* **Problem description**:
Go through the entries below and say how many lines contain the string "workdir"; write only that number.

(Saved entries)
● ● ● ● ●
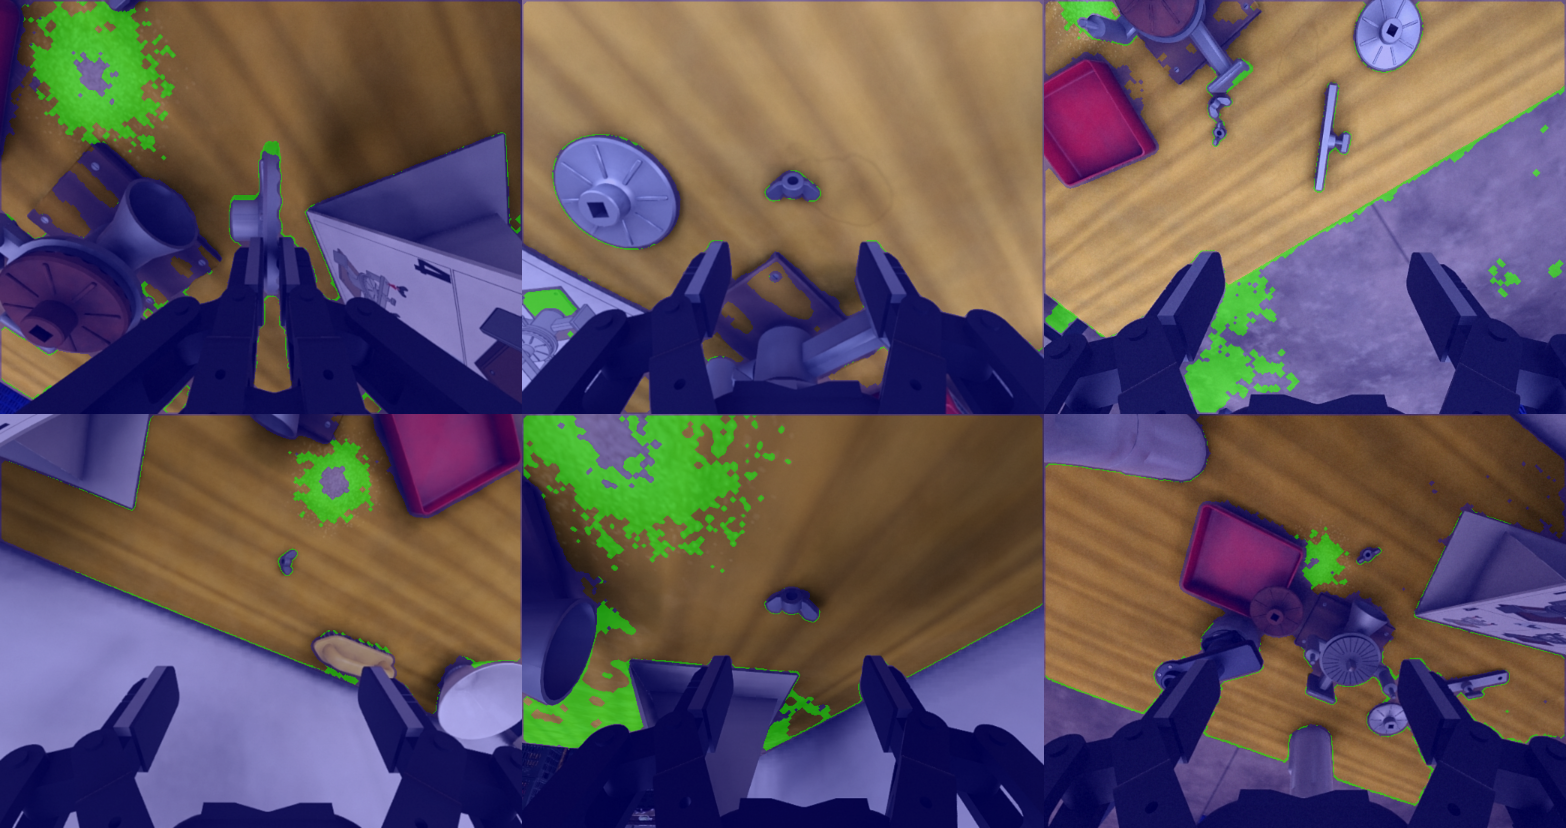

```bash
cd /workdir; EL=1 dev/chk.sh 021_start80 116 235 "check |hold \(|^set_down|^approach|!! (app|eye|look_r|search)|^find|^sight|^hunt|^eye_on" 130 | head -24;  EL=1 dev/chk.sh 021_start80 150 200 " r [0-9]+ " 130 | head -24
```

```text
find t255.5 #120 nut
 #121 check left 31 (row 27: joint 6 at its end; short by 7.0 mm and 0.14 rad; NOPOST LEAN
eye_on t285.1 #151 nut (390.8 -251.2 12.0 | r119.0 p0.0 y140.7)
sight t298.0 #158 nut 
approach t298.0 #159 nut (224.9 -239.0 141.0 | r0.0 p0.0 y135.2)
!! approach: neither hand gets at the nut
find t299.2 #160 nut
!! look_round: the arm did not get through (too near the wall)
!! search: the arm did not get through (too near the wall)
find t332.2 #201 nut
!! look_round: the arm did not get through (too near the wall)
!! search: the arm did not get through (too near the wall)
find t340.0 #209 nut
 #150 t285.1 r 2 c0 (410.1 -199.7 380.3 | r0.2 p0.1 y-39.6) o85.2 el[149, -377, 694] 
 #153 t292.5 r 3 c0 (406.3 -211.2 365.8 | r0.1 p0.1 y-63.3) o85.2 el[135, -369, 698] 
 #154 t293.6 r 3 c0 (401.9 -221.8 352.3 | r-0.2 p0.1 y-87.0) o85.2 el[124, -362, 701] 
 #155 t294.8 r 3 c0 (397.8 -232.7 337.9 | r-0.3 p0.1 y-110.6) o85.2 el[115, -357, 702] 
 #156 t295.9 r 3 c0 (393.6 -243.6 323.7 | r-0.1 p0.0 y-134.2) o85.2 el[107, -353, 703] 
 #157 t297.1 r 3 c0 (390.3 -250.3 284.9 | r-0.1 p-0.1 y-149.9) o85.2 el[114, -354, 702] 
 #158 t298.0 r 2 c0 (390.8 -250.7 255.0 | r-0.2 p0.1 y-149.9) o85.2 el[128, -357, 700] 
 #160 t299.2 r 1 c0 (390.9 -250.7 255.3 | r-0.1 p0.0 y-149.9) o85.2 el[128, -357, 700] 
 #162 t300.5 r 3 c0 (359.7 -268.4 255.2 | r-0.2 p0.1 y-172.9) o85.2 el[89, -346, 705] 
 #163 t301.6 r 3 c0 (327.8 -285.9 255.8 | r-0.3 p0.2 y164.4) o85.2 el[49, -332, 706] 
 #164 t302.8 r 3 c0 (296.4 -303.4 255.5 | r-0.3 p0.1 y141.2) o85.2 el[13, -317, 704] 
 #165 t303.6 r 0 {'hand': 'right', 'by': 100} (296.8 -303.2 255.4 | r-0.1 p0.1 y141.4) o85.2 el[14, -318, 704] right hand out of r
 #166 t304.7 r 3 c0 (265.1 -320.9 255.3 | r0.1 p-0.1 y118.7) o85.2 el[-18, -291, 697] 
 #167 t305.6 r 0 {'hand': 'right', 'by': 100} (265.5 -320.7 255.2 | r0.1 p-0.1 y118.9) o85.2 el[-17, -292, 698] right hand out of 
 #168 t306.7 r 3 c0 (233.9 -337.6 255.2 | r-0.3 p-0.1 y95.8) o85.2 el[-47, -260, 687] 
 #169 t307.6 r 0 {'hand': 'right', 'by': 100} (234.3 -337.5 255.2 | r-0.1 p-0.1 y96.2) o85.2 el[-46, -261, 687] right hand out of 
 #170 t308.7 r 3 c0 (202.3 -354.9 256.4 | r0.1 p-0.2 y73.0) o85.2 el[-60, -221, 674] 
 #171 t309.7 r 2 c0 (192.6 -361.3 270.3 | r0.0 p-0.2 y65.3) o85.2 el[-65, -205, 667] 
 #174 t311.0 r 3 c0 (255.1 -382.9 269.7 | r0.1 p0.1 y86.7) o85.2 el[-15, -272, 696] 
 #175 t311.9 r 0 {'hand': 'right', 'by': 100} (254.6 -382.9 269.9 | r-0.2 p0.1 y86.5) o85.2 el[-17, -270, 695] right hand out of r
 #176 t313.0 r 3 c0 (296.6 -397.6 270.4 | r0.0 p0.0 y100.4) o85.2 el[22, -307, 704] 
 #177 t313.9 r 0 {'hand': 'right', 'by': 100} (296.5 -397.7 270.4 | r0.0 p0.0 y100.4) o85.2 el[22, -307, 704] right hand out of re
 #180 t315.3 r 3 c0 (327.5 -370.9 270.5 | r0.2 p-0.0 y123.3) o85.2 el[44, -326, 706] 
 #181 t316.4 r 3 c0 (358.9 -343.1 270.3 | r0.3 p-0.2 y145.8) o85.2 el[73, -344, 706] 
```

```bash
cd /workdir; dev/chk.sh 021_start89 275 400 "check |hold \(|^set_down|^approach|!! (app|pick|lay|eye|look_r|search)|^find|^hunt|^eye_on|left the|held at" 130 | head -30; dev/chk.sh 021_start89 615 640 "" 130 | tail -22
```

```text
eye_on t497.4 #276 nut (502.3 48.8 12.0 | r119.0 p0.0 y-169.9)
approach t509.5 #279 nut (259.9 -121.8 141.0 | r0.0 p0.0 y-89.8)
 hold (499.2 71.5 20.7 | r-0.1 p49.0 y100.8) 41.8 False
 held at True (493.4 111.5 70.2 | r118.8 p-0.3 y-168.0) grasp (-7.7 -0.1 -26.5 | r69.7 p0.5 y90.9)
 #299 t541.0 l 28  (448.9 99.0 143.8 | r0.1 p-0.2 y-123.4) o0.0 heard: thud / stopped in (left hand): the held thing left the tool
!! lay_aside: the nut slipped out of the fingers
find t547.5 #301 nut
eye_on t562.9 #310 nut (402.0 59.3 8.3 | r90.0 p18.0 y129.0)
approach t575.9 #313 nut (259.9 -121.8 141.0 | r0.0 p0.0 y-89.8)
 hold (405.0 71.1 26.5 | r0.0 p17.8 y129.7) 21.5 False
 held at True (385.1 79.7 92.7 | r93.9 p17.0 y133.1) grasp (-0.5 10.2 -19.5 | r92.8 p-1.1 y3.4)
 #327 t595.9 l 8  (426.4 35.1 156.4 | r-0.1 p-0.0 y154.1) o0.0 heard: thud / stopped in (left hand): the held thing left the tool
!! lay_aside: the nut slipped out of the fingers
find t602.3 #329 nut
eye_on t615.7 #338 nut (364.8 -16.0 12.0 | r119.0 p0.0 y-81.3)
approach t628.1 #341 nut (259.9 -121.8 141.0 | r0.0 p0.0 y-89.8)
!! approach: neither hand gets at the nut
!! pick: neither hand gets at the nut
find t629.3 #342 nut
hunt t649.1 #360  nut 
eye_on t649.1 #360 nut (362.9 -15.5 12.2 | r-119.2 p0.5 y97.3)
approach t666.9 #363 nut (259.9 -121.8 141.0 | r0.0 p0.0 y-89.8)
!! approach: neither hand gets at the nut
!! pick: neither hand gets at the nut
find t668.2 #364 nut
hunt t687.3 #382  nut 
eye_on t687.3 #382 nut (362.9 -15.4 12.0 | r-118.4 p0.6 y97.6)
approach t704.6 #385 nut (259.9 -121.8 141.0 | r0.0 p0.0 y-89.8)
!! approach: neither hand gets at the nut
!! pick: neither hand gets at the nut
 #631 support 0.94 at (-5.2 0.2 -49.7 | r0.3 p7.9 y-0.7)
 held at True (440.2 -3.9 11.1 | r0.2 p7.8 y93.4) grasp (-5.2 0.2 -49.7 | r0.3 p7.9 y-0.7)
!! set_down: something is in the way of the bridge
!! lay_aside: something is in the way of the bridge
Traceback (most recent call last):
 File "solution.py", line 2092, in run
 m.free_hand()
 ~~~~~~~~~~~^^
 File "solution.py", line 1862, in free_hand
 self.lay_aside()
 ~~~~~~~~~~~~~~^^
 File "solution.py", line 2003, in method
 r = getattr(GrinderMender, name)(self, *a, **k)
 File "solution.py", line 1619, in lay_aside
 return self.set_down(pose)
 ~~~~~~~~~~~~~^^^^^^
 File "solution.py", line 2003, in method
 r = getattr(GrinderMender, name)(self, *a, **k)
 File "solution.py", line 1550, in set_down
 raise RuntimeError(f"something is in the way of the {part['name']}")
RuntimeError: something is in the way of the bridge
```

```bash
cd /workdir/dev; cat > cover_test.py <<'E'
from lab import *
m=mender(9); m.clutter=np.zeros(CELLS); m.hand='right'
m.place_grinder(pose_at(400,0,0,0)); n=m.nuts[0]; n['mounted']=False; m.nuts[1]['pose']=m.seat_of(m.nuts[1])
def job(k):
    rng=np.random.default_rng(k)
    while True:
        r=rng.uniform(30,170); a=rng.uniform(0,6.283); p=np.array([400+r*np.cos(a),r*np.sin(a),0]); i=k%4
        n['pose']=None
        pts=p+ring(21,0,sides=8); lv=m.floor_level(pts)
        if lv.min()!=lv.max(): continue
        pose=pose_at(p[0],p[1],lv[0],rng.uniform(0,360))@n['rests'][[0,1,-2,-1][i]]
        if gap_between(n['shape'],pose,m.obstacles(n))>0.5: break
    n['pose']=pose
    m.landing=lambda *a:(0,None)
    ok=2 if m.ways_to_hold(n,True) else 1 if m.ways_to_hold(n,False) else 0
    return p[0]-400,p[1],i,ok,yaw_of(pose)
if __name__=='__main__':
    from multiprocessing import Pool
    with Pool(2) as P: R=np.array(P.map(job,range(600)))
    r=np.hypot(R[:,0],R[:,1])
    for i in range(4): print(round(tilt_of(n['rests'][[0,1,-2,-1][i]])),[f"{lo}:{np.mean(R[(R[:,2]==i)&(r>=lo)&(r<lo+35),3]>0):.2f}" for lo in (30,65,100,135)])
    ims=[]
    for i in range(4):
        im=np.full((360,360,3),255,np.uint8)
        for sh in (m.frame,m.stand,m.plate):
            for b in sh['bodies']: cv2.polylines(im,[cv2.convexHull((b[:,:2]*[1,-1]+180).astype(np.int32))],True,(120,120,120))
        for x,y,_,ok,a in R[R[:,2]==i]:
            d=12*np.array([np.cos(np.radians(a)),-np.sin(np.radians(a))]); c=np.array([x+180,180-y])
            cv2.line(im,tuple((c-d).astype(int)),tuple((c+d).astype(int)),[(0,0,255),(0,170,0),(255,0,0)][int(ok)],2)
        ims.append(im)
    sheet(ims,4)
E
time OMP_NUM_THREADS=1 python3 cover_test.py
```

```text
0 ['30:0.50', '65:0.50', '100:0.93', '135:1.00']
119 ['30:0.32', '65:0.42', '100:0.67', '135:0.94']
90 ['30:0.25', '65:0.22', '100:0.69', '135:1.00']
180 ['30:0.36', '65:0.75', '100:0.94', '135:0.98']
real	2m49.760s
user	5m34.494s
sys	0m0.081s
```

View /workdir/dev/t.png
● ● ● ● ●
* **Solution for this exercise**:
4